João: que, se na aporrinhação se incomoda assim brusco, no choro, quando nele cai, é tão mergulhoso tão lento tão denso, que não há outra coisa no mundo comparável à gravidade do seu choro para me deixar tão desmanchadamente triste. João que é feito de leveza e peso.
(Que chora escondido do mundo e de si, como não lhe fosse dado o direito a derramar a tristeza, muito menos a assumir que ela é natural. Chora como se sua alegria original não lhe perdoasse o chorar. É a única ocasião existente em que João perde a espontaneidade que me arrebata, por isso minha dor em resposta. Ele pára, senta-se (João sempre chora sentado, como para o pranto o não derrubar), põe as mãos sobre o rosto e derrama suas lágrimas num silêncio tão doente tão agudo, que não sei que coisa fazer senão me abraçar a este homem que o verte – e abraçá-lo sentada atrás dele, para garantir: não quero captar-lhe as feições do pranto, e sim amá-lo para serenar a dor. Nenhuma vez, nesses anos, pude assistir-lhe nisso e evitar soluçar igual; só que o meu choro é outro, é pra fora.)

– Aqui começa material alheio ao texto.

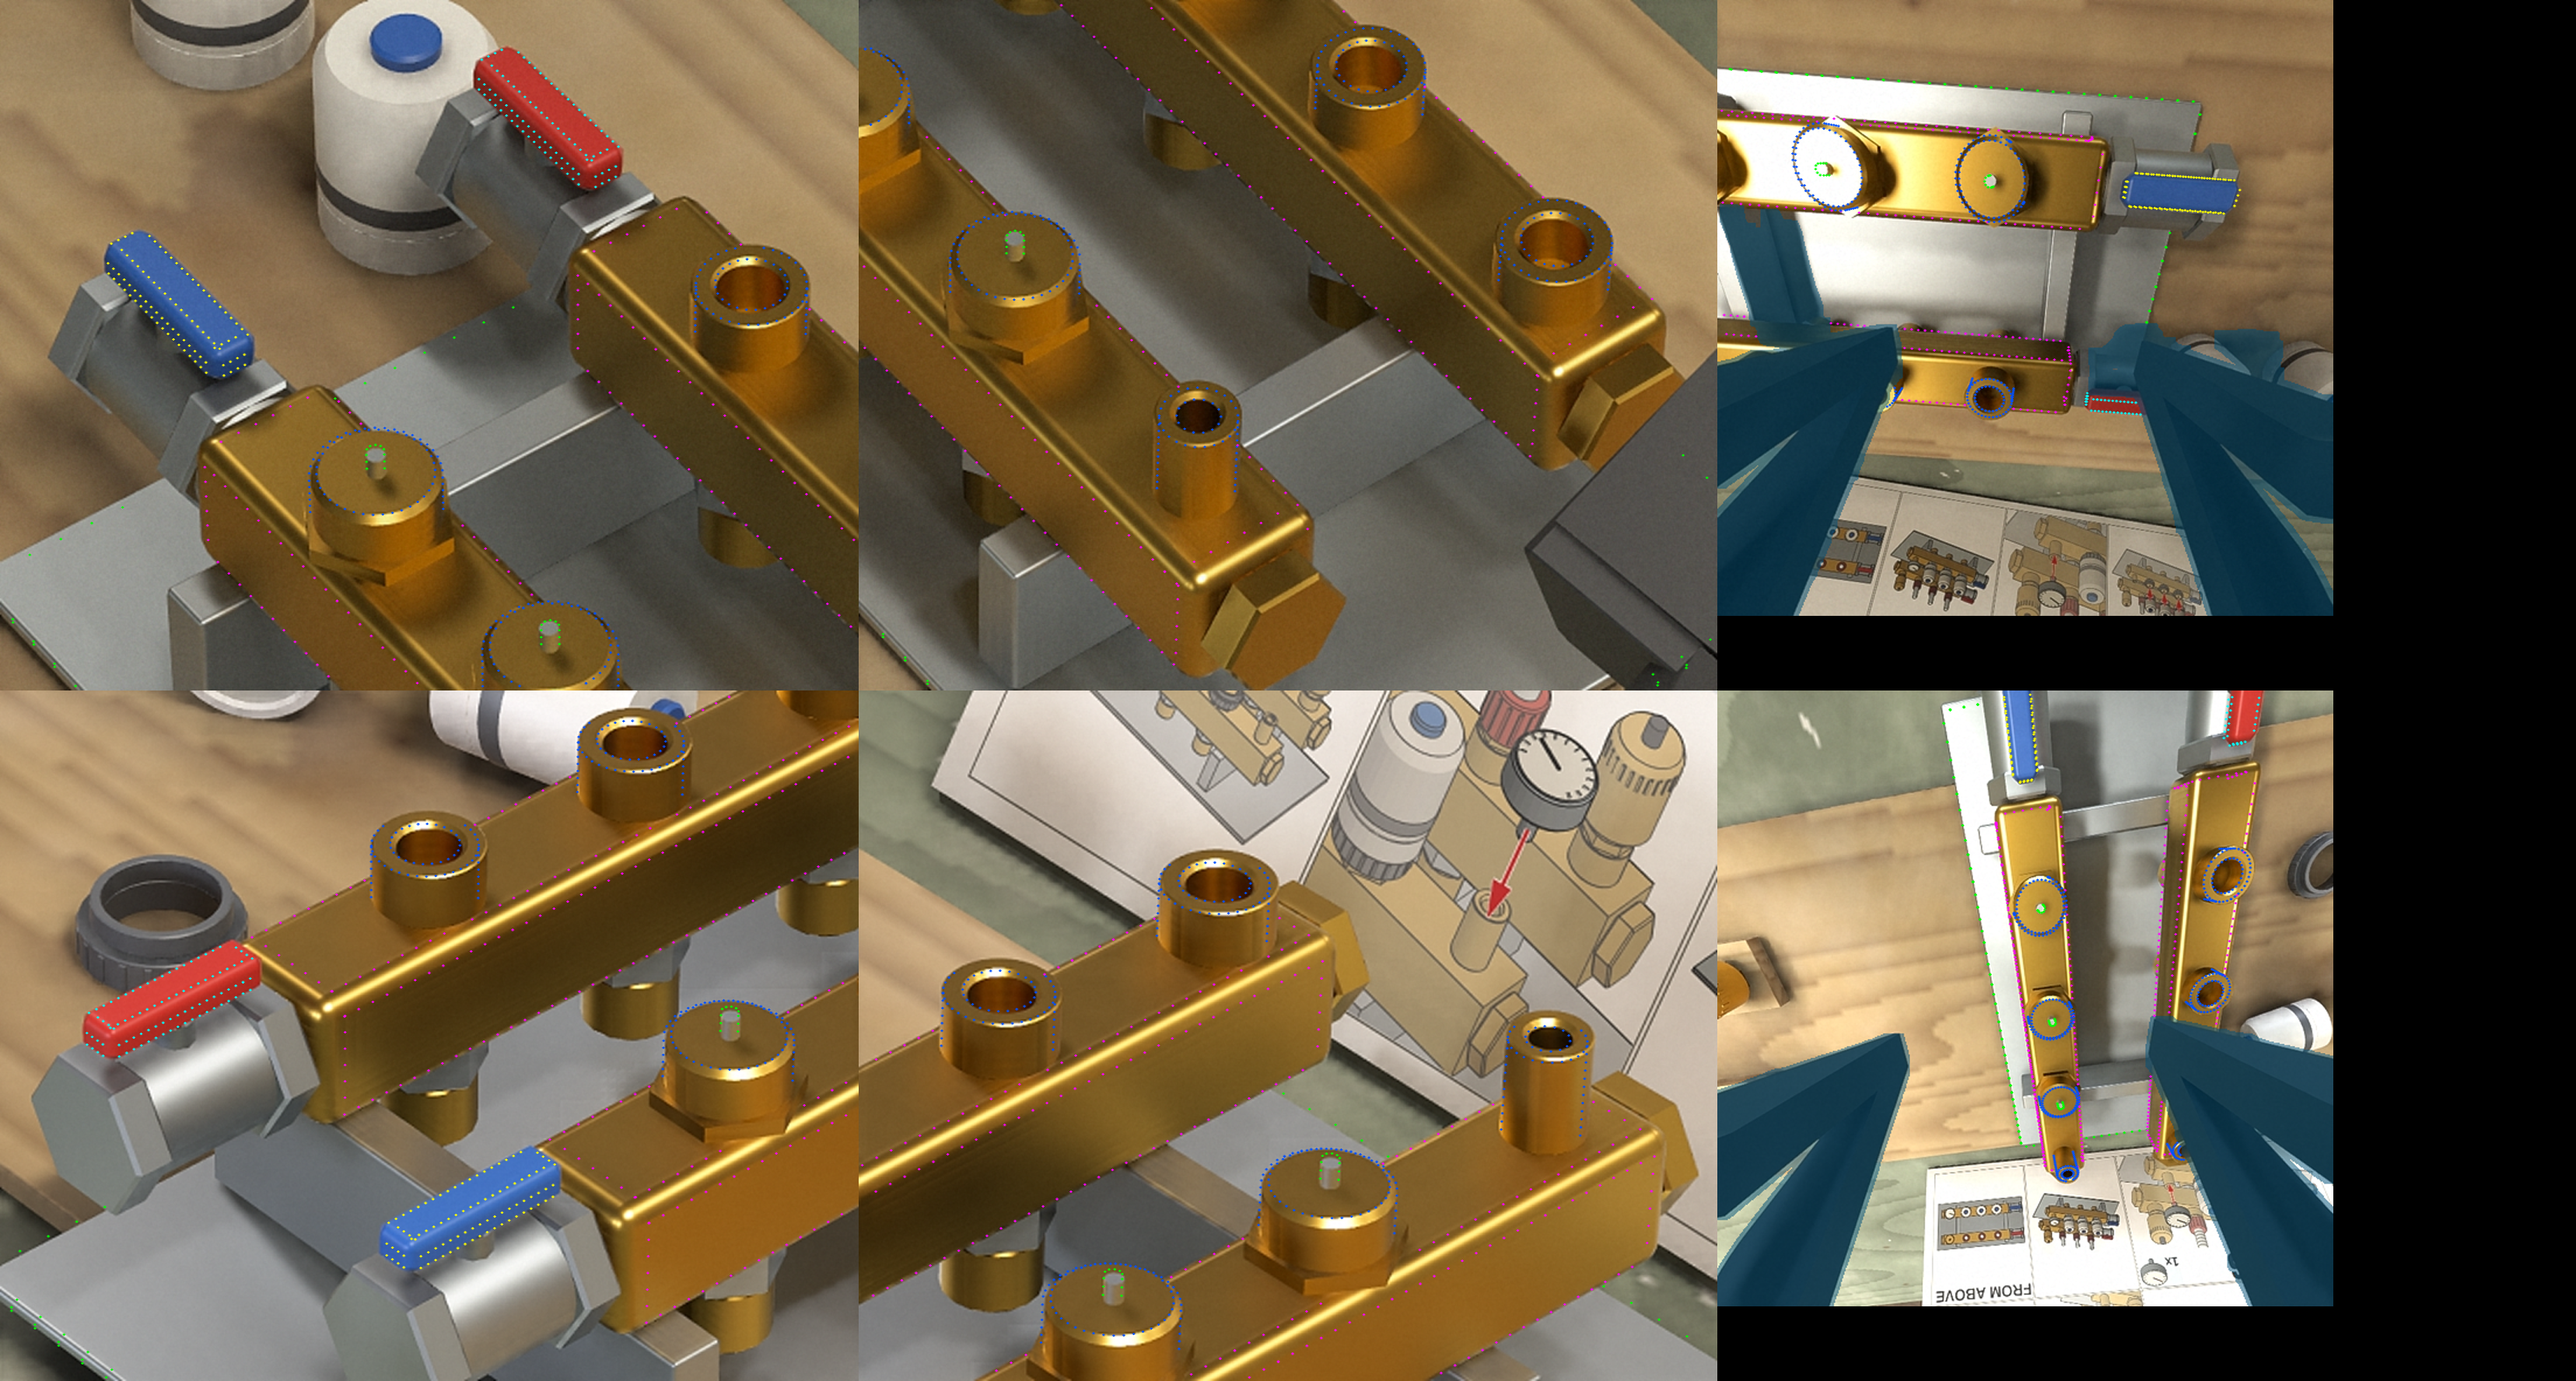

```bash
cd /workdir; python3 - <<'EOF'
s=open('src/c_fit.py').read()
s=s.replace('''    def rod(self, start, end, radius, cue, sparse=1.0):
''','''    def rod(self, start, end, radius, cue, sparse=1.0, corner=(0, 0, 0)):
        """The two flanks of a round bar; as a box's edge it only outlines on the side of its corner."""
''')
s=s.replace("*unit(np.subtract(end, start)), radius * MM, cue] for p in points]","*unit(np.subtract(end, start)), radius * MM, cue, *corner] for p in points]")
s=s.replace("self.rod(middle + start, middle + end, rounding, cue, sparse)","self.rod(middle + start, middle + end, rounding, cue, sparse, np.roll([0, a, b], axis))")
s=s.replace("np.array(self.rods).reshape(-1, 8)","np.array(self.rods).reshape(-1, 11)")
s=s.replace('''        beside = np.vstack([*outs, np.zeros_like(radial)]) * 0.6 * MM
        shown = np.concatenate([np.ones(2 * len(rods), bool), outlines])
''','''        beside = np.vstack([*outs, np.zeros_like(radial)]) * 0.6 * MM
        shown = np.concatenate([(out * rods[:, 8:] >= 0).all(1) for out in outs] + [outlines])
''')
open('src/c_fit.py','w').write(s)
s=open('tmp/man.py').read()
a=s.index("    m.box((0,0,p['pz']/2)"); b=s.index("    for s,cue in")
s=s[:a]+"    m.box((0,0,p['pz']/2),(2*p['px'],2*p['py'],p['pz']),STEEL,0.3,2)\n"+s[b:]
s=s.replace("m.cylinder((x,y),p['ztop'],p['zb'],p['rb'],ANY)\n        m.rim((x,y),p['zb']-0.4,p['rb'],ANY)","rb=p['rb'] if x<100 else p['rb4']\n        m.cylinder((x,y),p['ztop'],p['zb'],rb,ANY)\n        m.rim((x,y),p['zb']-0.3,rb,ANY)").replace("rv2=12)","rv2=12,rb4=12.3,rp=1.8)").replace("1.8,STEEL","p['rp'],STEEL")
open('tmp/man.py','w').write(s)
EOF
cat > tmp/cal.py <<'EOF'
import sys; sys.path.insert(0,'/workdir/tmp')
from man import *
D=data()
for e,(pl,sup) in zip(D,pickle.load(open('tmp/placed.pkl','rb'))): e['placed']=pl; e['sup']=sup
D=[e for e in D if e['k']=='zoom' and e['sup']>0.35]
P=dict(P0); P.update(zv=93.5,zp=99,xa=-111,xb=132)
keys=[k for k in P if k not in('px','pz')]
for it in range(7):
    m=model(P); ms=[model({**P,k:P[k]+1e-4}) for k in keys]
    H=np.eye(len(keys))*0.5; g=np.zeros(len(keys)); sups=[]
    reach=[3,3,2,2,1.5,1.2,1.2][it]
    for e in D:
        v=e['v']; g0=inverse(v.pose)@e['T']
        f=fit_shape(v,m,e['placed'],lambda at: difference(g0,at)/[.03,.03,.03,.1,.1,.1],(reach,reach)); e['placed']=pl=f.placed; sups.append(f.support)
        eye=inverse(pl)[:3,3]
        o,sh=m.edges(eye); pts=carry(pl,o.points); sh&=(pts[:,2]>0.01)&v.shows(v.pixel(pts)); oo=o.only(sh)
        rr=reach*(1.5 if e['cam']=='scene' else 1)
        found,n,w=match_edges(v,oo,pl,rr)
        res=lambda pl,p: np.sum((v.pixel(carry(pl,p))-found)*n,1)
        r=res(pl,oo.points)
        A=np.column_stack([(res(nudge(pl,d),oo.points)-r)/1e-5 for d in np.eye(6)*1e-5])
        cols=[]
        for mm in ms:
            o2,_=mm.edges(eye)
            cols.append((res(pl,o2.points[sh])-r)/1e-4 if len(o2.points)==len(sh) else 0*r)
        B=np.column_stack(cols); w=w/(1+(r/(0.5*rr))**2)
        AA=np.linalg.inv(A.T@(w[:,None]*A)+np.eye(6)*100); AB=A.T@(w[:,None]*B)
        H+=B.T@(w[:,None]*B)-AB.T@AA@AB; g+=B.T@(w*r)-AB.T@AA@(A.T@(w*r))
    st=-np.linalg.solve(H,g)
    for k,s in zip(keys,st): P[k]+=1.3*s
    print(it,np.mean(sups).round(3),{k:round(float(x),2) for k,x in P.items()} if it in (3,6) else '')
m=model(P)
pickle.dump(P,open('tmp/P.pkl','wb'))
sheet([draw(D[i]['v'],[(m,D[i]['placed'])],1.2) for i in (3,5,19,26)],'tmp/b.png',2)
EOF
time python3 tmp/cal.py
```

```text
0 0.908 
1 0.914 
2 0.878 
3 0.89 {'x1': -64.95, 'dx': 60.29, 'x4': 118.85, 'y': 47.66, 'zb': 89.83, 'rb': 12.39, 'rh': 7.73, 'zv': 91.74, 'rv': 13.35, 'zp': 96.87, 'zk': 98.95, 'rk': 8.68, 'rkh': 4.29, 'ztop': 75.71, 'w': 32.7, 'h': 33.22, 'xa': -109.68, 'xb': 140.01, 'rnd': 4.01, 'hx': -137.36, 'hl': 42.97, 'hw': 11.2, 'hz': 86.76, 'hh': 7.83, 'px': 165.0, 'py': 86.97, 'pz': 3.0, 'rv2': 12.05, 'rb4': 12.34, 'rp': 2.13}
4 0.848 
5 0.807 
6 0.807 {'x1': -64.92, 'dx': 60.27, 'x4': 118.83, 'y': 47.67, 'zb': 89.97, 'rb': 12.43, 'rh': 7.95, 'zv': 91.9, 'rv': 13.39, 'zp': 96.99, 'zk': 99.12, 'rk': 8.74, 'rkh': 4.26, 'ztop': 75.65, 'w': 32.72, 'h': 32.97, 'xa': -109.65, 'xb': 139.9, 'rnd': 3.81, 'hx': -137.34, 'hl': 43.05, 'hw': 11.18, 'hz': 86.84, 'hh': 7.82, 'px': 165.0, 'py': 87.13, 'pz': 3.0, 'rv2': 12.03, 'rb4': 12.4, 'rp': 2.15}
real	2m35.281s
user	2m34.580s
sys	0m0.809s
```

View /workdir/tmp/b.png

Como agora, ao ouvi-lo distante. João de indizíveis saudades!, João das lonjuras, João engrandecido, João me aguardando. Choro a gula de voltar, já pressentindo o sabor que o retorno tem. Voltar, desmesurada, jorrando saudades – eu, a expatriada verdadeira. Alguns meses passei em viagem – esta que agora finda e que, a princípio, hesitei fazer (embora sem energia). Porque era momento de destôo entre nós, eu e o moço, e, na oportunidade importante de ir, achei mais curável a breve-longa ausência que a insistência no desgaste. A ausência, embora medrosa, dizia que era o fim do desgaste.
Mas, já vimos: curamo-nos. Reconheci-o. Curamo-nos. Ouvi-o -: Curamo-nos! Sei disso pela sua voz, João, voz brejeira, querida, escoando saudades; sei disso pelo cheiro do ar. Sei pela sua voz mal-esmagada quando chorei em reflexo ao ouvi-lo; e sei porque sem estar-lá conheço mil este João que, desde que desligamos, está em pranto, sentado, com a cara mais triste e mais linda do mundo, e que eu vou me morrer de consolar.
E também sei disso pela saudade – esta! - a ponto de escafeder-se, que tem o dilatado, impossível sabor. Um frio percorrendo quente excitado irrequieto, que é como saber-lhe as mãos já passeando-me os contornos os recheios, sem freios, sem entretantos, sem dívidas. Sem dúvidas: curamo-nos! Sei disso, porque é o meu moço: que me conduz o caminho e os vieses - ele, a direção escolhida para a minha afluência. Que vai rir da minha cara quando eu rir e quando eu teimar meu escândalo. Que vai me devolver o essencial: meu deslimite por si, e meu cansaço. João, pra eu ser-me demais. O moço que vai repetir-me sua falta em pouquices cotidianas, a cada vez que nem repetir meu nome por ali não estar, inspirando a saudade igualzinha à de agora (como eu lhe ensinei!) nessa lembrança áspera - mas já alegre de escafeder-se! E é através dela que sei fundo que o amo, amo de me desvanecer. A voz de João!, a chamar-me, bem-vinda, encantada, brilhante, meu Moço, Mocinho, melhor coisa que há! Minha entrega meu devaneio meu alívio meu vício - e minha ocasião de sentimento refeito. O colorido, o ensolarado de tudo! Exuberância! - : eu vou morrer de reamor, enfim.